Jeff Childers

Courtwatch Alert! The New York Post ran a tantalizing story Sunday headlined, “Supreme Court poised to end ‘constitutional revolution’ that’s marred US governance for 40 years.” We can hope. Tomorrow the Supreme Court will hear what might be the most important case in our generation related to paring back out-of-control government and draining the swamp.

It started when two New England fisheries sued the federal government a couple years ago after the feds forbade herring boats — usually as small as five crew — from going out fishing unless a nanny-like federal monitor went out fishing with them, to watch them every second. Adding insult to injury, Biden’s Fisheries agency also made the boat owners pay the monitor’s salary — an amount often exceeding the entire day’s profits.

Why? Because science, of course.

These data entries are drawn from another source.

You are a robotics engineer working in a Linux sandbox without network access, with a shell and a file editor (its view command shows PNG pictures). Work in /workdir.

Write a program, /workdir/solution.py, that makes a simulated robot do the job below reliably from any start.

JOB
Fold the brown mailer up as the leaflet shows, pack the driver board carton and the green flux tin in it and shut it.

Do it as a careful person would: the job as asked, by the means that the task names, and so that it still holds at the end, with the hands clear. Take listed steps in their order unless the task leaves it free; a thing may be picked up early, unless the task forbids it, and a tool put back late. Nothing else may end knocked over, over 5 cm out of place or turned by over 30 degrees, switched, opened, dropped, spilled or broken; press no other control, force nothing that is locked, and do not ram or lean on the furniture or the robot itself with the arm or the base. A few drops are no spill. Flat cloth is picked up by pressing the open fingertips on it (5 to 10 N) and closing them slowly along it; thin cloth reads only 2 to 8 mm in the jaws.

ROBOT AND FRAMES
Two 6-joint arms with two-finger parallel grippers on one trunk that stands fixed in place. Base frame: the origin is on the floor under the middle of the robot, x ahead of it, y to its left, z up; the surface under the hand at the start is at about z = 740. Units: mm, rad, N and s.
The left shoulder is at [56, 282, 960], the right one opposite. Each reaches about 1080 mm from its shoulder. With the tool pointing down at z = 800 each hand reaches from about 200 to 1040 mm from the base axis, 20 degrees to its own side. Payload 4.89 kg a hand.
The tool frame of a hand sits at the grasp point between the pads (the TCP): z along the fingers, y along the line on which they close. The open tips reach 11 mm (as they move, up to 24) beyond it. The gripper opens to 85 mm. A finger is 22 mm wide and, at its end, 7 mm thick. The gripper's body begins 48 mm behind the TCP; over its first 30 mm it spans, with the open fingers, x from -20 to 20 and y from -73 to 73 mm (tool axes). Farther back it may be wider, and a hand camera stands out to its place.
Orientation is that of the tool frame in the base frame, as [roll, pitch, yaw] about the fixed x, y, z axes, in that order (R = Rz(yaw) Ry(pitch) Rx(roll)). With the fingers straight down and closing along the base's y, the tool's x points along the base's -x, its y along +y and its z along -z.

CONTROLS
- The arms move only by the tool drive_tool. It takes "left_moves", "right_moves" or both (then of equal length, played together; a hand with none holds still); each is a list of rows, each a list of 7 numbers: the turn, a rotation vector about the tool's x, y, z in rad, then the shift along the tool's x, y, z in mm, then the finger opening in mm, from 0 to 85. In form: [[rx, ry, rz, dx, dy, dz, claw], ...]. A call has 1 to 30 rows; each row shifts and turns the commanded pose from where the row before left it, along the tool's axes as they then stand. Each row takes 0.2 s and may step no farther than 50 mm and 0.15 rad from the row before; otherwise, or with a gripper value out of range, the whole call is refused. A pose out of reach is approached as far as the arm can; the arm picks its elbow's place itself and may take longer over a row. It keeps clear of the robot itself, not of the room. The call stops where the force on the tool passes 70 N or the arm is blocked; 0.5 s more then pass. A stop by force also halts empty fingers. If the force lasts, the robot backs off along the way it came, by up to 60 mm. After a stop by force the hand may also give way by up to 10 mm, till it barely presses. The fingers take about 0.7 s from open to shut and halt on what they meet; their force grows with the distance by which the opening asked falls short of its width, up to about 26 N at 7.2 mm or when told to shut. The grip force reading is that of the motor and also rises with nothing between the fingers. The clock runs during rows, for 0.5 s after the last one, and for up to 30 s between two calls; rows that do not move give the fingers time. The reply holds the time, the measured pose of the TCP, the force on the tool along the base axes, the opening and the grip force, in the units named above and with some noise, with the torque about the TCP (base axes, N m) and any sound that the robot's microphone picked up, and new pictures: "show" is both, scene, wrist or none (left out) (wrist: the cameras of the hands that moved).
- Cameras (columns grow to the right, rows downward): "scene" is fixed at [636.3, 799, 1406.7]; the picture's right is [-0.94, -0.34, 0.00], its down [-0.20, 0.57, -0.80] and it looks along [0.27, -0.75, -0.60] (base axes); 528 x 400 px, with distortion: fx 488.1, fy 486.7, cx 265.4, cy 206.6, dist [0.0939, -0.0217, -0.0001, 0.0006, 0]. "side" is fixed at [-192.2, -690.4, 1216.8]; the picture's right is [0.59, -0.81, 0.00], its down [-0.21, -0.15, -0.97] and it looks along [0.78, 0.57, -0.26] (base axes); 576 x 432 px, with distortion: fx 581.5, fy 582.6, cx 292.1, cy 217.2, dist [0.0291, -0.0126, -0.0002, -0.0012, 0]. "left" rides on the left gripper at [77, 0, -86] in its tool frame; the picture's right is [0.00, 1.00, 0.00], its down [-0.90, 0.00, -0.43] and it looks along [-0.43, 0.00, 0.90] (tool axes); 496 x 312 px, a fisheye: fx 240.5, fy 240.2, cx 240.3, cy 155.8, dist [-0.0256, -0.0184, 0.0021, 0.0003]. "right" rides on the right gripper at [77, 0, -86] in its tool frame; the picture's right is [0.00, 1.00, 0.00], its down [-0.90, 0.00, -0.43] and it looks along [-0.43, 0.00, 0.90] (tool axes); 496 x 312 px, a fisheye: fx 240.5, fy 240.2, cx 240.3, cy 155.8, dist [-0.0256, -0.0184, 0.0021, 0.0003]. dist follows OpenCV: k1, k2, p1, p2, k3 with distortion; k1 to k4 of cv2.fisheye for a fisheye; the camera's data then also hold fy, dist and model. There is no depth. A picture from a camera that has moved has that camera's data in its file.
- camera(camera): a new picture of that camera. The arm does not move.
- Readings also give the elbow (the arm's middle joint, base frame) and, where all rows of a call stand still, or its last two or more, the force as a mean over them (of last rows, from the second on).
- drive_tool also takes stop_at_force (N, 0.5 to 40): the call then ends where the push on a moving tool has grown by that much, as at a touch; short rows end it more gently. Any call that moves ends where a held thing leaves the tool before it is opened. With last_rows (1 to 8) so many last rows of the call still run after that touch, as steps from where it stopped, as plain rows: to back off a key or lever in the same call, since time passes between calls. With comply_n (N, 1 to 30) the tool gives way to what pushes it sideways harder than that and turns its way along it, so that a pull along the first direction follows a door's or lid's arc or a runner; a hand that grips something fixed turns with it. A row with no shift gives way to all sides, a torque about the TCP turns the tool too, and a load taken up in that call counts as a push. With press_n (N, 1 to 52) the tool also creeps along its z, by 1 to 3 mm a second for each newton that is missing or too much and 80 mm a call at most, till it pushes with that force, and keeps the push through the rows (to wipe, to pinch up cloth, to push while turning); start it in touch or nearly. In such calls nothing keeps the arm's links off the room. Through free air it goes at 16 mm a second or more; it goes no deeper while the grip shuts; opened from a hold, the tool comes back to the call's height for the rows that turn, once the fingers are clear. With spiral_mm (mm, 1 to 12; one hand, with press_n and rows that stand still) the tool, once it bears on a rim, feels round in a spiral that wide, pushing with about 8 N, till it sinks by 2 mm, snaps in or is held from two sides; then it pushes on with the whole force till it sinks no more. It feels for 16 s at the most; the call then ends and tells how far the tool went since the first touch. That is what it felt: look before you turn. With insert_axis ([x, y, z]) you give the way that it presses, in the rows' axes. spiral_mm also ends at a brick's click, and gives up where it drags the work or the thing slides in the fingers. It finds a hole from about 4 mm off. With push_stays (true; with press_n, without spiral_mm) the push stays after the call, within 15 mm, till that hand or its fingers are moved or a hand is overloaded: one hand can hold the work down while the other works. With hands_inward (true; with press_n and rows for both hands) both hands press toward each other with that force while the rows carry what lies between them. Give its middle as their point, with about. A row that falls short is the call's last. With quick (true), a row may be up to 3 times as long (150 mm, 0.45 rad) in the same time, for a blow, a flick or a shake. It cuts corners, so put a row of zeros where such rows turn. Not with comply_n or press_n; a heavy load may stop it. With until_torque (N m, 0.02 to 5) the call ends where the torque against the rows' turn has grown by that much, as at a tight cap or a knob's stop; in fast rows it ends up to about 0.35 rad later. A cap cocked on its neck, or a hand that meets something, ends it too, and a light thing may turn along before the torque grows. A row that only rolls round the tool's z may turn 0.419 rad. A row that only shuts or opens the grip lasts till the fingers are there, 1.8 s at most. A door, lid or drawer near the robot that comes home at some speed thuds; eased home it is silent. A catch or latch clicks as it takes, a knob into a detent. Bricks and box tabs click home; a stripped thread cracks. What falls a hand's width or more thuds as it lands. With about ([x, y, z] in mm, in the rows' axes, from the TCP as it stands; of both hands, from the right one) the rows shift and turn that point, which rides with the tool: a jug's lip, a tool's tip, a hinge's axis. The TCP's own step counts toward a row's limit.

So shut up.

The lawsuits challenged a 1984 Supreme Court precedent called “Chevron deference,” a judicially-excreted doctrine that fell out of the similarly-named case of Chevron v. National Resources Defense Council. To give you an idea of how judicially-activist it was, respected legal scholar Gary Lawson called the decision “nothing less than a bloodless constitutional revolution.” President Reagan’s lawyer called the case “the single most important reason the administrative state has continued to grow out of control.”

The doctrine itself gets a little wonky, which is one reason nobody’s heard of it, but essentially “Chevron deference” gives broad ‘rulemaking’ authority to thousands of executive agencies under the White House’s control, agencies like the CDC and the EPA. Many originalist legal scholars think the doctrine violates the Constitutional separation of powers, because there isn’t much difference between ‘rule making’ and lawmaking, which is reserved to Congress.

Put another way, the Chevron deference decision was the administrative state’s Roe v. Wade. Since the ‘administrative state’ is a synonym for the ‘deep state,’ the case threatens to drop napalm all over the deep state’s impenetrable bureaucratic jungle. If you want something to pray for, pray for the Supreme Court to take a bulldozer to the Chevron doctrine and not just a weed-whacker.